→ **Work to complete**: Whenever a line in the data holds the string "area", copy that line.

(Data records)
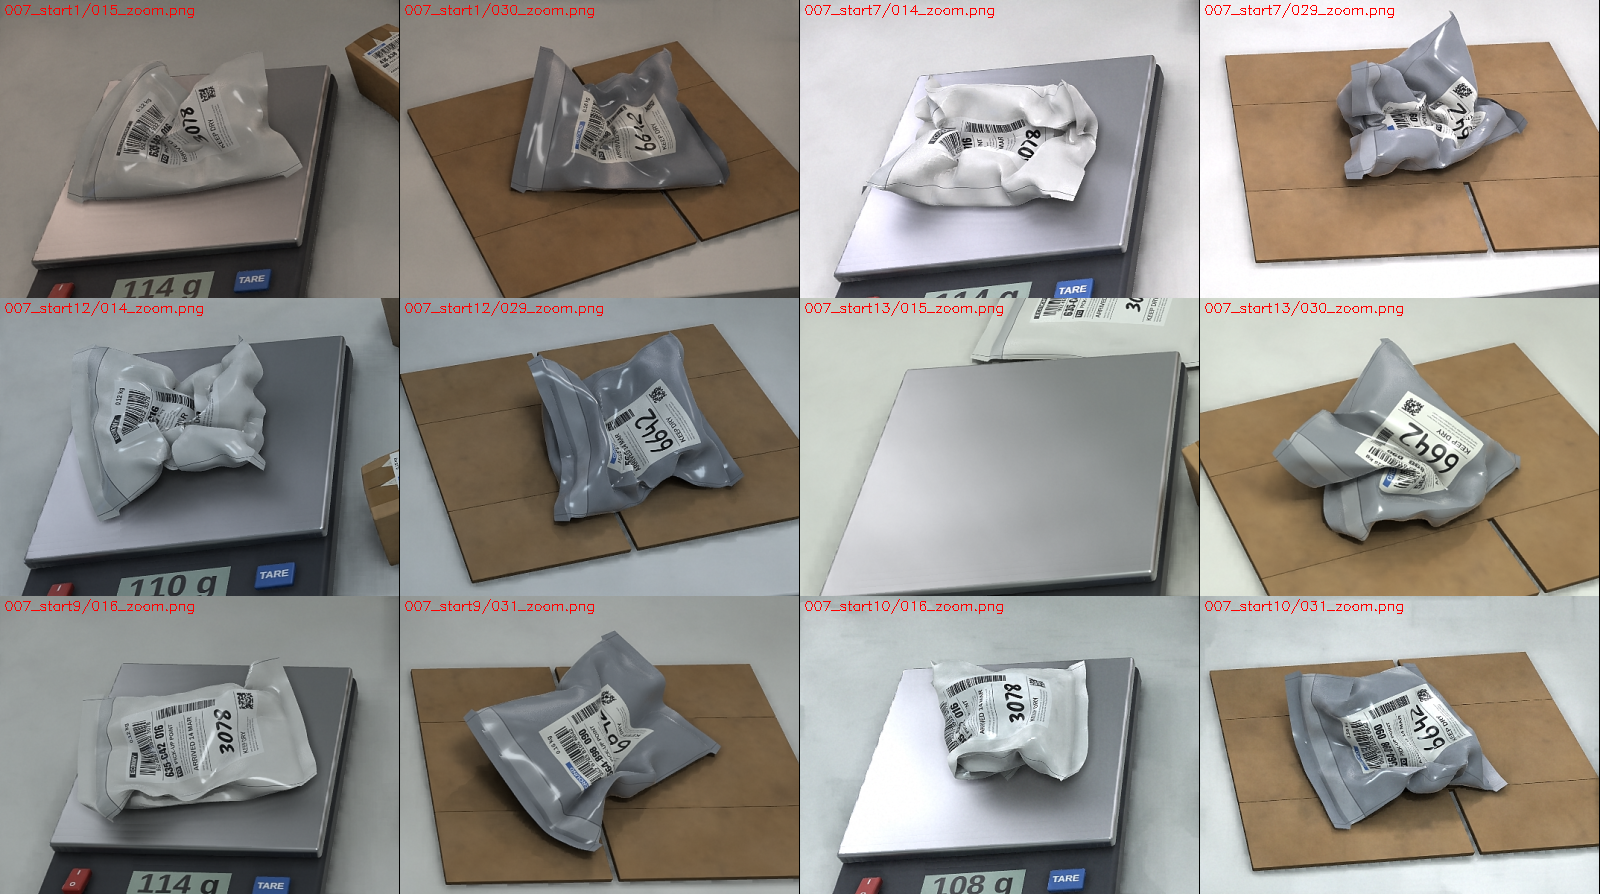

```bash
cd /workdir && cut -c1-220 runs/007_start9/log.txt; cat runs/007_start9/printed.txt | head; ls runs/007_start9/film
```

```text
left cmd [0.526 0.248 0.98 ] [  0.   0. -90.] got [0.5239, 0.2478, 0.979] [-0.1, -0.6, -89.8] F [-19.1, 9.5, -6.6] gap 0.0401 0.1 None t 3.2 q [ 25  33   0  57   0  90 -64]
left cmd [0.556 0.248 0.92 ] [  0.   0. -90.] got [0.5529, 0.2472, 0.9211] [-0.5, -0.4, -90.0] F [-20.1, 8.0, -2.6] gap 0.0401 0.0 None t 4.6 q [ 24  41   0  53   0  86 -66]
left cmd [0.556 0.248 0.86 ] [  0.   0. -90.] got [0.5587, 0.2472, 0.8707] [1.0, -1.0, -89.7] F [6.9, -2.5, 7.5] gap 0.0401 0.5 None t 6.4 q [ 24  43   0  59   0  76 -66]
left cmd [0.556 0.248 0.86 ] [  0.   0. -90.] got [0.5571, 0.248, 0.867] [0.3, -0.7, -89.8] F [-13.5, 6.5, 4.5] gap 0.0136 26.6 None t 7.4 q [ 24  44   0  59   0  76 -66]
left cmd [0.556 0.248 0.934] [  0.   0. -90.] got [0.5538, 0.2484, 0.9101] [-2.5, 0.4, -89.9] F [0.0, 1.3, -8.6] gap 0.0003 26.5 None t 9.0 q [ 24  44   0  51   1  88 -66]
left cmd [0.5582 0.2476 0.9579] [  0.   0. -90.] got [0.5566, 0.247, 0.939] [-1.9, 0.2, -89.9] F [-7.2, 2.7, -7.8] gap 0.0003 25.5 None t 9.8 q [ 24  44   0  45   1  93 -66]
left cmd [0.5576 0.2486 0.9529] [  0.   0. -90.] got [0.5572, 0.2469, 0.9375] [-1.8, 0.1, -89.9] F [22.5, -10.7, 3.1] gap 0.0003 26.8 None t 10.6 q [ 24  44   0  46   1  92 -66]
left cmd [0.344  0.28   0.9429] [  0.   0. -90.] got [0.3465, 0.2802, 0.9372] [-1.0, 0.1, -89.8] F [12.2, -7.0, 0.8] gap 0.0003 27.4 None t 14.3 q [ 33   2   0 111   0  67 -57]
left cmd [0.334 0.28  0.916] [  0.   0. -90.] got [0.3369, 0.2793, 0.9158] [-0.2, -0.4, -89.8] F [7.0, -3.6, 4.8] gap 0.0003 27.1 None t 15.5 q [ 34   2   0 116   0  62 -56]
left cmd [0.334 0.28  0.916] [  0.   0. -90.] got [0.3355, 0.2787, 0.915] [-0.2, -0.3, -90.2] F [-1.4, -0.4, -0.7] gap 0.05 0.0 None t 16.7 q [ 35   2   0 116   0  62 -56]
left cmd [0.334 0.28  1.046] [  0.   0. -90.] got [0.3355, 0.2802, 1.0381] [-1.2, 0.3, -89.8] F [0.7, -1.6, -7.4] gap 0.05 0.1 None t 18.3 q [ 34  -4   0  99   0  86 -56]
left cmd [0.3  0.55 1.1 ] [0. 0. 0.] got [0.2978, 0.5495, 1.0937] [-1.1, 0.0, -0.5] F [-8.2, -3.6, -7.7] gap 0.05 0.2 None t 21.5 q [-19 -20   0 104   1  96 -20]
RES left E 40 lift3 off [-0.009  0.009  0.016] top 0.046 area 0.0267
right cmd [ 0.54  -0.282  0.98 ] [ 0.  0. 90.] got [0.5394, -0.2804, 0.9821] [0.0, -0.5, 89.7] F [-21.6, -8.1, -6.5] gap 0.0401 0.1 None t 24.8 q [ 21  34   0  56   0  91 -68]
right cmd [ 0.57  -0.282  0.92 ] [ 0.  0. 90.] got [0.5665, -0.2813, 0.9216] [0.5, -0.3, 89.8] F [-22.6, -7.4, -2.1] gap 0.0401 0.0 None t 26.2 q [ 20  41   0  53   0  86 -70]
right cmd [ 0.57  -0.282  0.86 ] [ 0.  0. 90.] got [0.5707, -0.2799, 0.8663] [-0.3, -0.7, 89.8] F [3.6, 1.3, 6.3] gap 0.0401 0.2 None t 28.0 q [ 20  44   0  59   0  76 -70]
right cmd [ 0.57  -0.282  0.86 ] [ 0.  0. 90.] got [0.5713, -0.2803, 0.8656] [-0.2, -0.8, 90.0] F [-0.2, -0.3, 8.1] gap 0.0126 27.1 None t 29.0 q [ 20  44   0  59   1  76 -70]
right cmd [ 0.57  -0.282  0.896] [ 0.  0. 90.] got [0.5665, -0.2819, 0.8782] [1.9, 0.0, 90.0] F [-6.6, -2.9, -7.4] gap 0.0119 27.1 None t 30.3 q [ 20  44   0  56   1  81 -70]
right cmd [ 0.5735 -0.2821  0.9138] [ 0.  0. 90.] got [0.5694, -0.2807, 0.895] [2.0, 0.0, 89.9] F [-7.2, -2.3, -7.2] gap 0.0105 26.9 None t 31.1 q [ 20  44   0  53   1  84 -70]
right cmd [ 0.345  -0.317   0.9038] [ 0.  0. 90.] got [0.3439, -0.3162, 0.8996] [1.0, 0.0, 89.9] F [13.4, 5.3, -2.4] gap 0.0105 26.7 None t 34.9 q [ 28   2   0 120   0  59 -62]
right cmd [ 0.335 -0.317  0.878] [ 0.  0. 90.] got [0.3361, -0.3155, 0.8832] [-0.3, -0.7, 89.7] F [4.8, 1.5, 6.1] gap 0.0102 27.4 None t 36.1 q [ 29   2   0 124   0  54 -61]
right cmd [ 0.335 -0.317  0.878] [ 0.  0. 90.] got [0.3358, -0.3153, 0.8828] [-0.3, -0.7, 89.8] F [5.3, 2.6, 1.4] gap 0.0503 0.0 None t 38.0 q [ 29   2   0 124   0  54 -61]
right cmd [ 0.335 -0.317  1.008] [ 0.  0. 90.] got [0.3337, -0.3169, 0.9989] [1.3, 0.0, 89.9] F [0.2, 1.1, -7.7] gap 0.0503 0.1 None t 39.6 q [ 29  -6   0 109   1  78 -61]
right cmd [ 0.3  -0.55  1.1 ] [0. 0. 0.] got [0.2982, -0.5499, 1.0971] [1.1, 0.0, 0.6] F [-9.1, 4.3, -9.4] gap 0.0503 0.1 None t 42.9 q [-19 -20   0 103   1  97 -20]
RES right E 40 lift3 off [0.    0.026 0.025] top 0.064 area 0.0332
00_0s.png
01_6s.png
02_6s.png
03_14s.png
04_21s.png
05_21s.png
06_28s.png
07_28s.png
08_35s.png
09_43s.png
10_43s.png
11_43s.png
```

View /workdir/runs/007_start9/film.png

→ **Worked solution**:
RES left E 40 lift3 off [-0.009  0.009  0.016] top 0.046 area 0.0267
RES right E 40 lift3 off [0.    0.026 0.025] top 0.064 area 0.0332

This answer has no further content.